Au lendemain de l’indépendance, rentré de son exil forcé en République Fédérale d’Allemagne, père décida de nous emmener visiter le pays de ses ancêtres, » Thamourth èn lèqvaïls « -pays des Kabyles-. Nous prîmes la route, lui, son oncle maternel, mon frère aîné, un cousin de son âge, mon ami de toujours et moi même, tôt le matin, par une belle journée d’été. Nous déjeunâmes à Alger, et sitôt le repas terminé, nous reprîmes le voyage.

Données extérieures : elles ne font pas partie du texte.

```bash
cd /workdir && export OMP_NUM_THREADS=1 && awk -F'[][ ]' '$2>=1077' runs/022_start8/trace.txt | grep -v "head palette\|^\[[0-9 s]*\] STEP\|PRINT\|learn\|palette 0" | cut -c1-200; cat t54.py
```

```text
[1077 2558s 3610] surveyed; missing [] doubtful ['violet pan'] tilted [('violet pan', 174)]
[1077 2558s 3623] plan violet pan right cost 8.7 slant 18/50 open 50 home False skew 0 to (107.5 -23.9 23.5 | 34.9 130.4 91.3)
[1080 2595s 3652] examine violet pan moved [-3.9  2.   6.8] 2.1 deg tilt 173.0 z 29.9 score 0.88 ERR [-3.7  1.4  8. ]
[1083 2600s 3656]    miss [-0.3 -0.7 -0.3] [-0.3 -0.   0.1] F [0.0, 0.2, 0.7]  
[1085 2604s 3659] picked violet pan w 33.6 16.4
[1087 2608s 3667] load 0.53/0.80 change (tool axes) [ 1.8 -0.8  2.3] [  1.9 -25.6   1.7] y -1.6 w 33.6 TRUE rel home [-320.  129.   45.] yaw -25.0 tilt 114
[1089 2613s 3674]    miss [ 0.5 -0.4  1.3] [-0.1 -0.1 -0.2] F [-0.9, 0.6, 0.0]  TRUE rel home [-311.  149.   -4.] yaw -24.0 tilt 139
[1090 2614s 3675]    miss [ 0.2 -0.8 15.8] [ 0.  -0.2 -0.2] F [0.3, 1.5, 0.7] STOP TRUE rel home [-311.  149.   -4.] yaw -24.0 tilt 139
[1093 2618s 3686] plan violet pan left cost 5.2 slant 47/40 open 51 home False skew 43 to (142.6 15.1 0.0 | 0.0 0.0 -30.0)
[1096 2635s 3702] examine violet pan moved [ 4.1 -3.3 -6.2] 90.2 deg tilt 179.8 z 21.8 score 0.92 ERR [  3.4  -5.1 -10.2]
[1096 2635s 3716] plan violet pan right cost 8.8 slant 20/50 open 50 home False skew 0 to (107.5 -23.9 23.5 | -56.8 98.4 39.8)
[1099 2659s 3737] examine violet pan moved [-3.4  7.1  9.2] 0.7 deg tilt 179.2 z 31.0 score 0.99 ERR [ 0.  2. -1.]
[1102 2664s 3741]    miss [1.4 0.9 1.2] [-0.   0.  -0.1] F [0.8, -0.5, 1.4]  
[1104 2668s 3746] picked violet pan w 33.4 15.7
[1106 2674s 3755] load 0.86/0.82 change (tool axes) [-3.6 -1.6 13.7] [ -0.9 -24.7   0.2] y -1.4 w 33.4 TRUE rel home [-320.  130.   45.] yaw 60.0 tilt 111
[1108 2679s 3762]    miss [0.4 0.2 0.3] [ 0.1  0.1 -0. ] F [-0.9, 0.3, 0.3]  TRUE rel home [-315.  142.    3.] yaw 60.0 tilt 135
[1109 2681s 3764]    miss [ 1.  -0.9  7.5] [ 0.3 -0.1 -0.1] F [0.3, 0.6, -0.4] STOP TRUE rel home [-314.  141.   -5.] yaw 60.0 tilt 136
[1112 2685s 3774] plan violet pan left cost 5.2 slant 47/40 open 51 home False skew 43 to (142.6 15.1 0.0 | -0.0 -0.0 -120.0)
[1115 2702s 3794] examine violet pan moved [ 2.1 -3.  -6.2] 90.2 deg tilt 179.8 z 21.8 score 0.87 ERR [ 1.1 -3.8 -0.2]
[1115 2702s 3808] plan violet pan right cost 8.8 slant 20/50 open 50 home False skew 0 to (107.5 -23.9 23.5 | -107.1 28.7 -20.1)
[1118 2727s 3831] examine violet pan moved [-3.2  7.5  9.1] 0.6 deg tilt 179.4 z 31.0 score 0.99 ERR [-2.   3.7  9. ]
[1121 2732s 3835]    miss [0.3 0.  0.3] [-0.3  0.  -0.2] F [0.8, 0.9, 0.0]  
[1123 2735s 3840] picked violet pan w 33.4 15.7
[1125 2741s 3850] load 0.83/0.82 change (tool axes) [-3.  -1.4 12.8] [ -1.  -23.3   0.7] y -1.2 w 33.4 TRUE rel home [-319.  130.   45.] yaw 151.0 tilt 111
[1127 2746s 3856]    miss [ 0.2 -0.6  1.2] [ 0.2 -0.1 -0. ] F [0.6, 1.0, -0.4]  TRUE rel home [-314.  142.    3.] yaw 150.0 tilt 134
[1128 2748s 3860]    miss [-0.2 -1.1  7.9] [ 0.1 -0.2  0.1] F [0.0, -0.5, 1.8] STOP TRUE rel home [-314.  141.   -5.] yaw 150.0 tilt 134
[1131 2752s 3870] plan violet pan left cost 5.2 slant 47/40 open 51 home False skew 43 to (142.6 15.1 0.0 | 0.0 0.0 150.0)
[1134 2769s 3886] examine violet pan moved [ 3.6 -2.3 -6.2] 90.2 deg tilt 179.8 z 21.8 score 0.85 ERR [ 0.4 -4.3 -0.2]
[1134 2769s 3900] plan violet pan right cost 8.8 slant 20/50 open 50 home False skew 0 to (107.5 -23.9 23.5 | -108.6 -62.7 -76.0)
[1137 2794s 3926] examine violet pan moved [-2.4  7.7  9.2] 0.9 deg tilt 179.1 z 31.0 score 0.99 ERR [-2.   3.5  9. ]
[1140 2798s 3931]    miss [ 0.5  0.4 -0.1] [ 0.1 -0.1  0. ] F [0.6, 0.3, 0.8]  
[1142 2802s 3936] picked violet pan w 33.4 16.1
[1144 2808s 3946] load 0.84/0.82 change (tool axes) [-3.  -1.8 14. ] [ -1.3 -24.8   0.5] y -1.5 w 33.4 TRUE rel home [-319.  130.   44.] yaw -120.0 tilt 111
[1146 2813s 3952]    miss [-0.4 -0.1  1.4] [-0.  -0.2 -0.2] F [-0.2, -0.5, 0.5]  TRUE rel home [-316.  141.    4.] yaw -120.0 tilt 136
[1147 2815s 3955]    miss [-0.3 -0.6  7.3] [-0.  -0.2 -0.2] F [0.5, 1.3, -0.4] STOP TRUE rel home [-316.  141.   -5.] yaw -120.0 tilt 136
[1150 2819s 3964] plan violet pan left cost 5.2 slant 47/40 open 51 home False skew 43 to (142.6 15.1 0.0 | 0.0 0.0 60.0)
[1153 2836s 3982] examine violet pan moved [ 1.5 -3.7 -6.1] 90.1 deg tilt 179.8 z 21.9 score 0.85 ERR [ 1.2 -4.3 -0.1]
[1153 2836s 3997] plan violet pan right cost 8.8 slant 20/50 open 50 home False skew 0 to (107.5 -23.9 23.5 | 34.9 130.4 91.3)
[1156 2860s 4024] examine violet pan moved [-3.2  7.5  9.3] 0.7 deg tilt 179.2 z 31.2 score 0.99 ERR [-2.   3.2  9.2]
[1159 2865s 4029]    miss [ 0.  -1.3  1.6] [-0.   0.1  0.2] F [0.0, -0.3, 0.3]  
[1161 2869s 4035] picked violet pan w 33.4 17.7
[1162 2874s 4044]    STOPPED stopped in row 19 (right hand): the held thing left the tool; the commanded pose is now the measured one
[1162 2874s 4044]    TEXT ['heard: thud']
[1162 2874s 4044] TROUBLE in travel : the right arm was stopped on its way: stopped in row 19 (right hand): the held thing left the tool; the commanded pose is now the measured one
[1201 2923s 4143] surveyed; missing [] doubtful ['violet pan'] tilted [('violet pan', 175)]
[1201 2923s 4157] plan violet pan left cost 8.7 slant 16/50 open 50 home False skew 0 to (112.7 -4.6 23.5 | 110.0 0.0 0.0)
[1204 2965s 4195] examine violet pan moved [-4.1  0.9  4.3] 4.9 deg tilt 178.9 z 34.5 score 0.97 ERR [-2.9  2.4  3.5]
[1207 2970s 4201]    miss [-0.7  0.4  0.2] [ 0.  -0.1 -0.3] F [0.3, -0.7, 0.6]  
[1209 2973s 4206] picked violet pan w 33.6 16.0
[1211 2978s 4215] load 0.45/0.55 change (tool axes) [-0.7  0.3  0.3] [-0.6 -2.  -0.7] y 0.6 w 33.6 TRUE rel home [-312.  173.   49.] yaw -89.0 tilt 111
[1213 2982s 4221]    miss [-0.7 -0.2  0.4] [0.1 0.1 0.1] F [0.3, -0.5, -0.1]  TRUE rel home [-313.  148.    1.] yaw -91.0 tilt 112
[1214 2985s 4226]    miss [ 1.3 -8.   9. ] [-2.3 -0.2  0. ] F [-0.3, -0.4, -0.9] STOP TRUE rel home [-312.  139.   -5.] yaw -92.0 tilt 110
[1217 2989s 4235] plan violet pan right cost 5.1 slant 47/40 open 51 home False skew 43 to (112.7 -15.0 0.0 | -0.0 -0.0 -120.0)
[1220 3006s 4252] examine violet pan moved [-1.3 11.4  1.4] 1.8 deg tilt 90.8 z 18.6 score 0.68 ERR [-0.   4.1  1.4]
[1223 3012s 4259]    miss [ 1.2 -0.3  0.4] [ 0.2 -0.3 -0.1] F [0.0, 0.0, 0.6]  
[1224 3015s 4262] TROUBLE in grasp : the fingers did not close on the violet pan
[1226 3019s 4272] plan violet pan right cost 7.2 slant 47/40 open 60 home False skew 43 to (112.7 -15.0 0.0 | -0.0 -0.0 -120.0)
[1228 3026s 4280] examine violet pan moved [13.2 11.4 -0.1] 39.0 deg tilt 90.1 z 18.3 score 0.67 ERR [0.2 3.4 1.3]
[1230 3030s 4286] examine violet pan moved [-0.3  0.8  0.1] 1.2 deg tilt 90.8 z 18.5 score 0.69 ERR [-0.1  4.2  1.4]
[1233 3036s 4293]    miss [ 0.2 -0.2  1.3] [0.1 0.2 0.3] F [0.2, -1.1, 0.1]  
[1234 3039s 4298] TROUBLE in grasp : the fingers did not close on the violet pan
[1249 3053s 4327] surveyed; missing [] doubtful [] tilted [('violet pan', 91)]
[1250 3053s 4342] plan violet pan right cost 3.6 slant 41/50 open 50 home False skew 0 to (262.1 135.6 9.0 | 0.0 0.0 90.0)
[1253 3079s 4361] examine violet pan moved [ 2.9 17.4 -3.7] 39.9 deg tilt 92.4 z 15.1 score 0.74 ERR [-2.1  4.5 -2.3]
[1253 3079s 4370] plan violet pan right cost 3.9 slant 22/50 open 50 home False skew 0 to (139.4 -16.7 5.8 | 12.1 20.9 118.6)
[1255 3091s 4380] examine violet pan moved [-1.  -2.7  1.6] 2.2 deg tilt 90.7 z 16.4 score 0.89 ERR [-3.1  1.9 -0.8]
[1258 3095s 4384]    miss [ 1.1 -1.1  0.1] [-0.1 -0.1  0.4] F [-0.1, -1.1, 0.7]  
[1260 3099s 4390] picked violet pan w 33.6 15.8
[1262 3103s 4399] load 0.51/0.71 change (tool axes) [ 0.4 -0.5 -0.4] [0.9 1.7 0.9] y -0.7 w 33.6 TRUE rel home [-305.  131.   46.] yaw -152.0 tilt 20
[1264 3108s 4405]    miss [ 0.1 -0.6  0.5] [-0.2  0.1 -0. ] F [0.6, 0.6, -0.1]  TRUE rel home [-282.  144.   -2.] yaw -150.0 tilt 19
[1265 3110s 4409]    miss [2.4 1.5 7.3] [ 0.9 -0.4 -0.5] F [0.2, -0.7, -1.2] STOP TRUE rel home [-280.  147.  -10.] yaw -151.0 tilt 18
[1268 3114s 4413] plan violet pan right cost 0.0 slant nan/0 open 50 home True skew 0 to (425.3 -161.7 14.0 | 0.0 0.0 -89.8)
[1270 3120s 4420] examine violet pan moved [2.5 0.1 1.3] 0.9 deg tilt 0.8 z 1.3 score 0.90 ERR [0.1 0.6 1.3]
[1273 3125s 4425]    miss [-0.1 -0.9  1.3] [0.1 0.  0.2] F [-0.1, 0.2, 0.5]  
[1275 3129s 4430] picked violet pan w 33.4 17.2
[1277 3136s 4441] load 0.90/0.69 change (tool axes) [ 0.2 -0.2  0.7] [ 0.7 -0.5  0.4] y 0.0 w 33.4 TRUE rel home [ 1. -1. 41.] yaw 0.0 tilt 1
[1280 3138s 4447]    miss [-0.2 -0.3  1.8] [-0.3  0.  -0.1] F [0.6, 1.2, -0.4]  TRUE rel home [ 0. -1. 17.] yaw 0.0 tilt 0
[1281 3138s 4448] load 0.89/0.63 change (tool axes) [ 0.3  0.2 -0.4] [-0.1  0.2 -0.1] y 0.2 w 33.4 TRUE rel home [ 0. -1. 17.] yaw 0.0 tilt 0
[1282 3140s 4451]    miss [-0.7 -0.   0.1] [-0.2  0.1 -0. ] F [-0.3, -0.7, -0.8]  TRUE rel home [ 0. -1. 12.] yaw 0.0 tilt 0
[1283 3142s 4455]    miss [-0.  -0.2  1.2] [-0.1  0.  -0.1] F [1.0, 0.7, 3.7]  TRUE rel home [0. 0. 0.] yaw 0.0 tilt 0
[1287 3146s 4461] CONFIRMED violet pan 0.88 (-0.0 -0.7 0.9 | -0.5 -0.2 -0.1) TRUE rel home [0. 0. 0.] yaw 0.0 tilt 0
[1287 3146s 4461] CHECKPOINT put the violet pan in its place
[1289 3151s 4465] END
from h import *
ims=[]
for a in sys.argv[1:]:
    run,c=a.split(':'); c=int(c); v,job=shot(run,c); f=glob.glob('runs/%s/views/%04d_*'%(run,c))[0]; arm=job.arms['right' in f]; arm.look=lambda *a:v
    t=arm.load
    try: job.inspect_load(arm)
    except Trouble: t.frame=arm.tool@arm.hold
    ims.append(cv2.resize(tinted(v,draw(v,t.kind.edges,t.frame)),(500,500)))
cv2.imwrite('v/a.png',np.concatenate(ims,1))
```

A hauteur de Menerville -actuel- Thenia, il nous annonça qu’on était pratiquement à destination. Aussitôt j’écarquillais les yeux, regardant de ci de là, cherchant ce quelque chose de particulier, que selon grand’mère, nous devrions ressentir dès la terre ancestrale atteinte. Je respirais même différemment, à fond les poumons pour voir s’il n’était pas question de la qualité de l’air. Déçu, je ne remarquais rien de particulier à la région sinon qu’il y avait là plus de ruines et de destructions que les autres contrées traversées en chemin. Ces stigmates allaient perdurer pendant plusieurs lustres. En traversant Tizi Ouzou, je dirais que j’ai été encore plus déçu, si possible, la ville ne montrant aucune différence avec celles que nous venions de traverser.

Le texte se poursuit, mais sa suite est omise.